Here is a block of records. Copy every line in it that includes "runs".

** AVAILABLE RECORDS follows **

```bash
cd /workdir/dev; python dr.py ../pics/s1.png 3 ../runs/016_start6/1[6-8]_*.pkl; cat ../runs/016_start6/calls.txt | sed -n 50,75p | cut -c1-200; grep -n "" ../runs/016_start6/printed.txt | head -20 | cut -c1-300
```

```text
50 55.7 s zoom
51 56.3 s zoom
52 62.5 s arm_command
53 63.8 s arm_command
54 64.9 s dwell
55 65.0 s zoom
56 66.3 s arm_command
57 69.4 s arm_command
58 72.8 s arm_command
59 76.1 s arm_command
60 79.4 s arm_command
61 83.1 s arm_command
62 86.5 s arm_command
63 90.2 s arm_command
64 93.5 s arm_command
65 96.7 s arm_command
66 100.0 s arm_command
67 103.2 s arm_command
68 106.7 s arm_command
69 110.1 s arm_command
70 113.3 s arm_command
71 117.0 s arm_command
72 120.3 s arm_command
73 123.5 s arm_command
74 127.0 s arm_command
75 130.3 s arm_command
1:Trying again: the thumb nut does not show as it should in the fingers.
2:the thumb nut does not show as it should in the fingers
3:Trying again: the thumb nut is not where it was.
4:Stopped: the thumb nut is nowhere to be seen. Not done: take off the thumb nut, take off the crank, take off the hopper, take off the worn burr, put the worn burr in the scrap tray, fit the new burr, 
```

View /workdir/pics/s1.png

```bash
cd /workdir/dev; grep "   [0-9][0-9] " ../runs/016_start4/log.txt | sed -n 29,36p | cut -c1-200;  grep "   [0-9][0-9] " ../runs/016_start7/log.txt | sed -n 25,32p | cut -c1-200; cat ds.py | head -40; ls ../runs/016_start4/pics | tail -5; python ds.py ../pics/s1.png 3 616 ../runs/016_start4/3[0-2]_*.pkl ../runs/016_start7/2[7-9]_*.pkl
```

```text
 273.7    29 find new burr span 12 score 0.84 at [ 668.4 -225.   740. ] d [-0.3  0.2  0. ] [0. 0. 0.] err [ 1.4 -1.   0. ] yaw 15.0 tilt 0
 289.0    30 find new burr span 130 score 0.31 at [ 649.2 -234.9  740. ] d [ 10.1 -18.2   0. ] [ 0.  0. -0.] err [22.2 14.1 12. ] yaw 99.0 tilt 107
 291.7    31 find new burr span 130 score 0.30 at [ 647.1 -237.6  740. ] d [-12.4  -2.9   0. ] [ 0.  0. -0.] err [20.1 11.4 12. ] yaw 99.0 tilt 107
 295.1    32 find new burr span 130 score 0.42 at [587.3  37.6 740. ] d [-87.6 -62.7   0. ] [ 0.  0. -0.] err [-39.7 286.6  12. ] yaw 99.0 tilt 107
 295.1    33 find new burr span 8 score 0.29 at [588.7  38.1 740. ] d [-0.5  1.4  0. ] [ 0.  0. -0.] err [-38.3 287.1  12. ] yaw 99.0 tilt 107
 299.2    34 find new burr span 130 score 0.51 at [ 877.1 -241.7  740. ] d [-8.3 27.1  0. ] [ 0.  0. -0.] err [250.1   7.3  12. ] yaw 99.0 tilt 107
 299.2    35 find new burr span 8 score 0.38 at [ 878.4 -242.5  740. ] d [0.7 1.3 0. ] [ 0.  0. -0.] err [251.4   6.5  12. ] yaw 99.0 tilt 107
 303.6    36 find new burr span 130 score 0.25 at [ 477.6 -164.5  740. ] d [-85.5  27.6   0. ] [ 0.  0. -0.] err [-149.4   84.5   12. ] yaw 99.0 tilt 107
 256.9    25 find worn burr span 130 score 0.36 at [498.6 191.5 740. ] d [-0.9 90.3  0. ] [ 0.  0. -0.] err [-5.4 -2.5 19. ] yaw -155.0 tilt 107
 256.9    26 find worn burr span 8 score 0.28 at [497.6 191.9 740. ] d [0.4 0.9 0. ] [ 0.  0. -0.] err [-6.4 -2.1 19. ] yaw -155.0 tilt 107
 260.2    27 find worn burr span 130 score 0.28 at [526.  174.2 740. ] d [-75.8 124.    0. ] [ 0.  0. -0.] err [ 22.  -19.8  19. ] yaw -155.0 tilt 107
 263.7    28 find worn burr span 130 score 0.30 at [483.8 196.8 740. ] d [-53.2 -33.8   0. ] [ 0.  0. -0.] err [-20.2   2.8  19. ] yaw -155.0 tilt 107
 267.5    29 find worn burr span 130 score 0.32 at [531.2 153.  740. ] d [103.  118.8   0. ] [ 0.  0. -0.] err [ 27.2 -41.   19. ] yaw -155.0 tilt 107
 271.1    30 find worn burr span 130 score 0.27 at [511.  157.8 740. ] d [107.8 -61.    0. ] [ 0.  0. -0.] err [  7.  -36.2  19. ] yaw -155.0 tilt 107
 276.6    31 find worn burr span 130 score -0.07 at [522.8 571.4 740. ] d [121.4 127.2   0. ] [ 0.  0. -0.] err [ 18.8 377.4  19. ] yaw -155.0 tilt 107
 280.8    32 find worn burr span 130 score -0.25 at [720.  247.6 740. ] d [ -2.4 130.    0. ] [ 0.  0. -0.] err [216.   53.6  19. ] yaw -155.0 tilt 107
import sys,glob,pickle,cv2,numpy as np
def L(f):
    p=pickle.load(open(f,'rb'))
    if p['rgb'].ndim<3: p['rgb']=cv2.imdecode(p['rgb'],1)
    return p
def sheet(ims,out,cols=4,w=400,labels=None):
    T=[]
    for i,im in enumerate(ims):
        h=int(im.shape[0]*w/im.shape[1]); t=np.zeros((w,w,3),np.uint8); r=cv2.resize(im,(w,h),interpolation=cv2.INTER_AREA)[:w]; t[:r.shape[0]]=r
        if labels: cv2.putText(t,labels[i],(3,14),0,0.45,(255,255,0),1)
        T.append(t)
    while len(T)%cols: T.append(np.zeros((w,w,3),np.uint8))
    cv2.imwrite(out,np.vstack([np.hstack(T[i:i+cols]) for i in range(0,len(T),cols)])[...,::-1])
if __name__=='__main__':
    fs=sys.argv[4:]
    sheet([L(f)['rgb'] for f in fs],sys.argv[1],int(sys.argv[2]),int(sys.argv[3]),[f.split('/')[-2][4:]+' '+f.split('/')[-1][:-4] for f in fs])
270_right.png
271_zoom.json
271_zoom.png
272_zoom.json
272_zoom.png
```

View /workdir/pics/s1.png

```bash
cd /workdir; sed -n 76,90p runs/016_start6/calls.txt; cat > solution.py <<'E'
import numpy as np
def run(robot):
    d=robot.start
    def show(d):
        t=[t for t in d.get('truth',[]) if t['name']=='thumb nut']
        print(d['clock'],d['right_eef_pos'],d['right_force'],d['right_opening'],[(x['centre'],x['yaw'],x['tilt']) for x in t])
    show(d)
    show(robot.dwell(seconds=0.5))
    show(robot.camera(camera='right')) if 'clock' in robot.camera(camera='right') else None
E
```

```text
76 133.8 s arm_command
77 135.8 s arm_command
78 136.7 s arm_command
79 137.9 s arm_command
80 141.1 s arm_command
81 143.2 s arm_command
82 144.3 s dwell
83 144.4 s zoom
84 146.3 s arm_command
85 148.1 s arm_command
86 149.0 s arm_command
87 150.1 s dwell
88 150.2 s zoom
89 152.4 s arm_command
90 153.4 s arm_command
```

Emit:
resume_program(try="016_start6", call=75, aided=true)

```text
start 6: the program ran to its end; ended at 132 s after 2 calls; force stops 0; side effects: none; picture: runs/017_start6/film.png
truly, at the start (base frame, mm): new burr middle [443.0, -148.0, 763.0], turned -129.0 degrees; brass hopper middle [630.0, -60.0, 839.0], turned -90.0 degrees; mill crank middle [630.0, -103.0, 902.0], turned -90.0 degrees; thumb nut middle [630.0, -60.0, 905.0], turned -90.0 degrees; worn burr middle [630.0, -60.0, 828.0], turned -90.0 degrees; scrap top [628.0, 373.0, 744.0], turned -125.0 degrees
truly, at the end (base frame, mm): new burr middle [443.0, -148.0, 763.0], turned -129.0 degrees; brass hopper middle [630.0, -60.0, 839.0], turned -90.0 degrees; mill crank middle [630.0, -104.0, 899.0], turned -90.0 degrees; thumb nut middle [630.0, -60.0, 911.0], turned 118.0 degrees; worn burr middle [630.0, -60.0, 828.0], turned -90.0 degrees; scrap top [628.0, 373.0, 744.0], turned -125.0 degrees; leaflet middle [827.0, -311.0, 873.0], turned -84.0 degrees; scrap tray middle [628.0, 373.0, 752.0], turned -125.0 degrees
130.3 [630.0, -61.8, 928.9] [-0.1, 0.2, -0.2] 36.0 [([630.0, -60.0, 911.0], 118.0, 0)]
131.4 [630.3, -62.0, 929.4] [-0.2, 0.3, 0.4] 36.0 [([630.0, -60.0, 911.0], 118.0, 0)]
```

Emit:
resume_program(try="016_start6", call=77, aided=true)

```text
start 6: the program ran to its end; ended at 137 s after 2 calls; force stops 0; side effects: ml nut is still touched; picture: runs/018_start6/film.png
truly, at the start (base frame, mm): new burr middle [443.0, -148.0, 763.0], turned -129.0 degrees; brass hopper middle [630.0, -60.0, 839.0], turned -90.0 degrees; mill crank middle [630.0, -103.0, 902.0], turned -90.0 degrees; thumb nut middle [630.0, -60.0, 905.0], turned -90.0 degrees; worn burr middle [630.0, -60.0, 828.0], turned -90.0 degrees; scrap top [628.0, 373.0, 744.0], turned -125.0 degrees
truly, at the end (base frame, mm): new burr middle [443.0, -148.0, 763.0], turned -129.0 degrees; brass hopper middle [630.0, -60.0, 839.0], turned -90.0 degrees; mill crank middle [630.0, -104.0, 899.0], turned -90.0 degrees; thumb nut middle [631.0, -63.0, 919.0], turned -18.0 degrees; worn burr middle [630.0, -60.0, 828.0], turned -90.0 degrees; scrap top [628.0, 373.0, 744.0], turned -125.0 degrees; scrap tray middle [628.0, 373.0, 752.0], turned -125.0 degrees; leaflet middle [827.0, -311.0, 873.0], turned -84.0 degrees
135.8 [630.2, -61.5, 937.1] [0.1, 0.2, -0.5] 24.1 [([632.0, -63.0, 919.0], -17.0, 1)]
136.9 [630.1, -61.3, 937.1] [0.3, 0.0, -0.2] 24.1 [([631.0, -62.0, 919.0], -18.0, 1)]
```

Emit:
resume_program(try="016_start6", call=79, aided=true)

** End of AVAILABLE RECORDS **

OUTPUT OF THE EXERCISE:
cd /workdir/dev; python dr.py ../pics/s1.png 3 ../runs/016_start6/1[6-8]_*.pkl; cat ../runs/016_start6/calls.txt | sed -n 50,75p | cut -c1-200; grep -n "" ../runs/016_start6/printed.txt | head -20 | cut -c1-300
cd /workdir/dev; grep "   [0-9][0-9] " ../runs/016_start4/log.txt | sed -n 29,36p | cut -c1-200;  grep "   [0-9][0-9] " ../runs/016_start7/log.txt | sed -n 25,32p | cut -c1-200; cat ds.py | head -40; ls ../runs/016_start4/pics | tail -5; python ds.py ../pics/s1.png 3 616 ../runs/016_start4/3[0-2]_*.pkl ../runs/016_start7/2[7-9]_*.pkl
cd /workdir; sed -n 76,90p runs/016_start6/calls.txt; cat > solution.py <<'E'
start 6: the program ran to its end; ended at 132 s after 2 calls; force stops 0; side effects: none; picture: runs/017_start6/film.png
start 6: the program ran to its end; ended at 137 s after 2 calls; force stops 0; side effects: ml nut is still touched; picture: runs/018_start6/film.png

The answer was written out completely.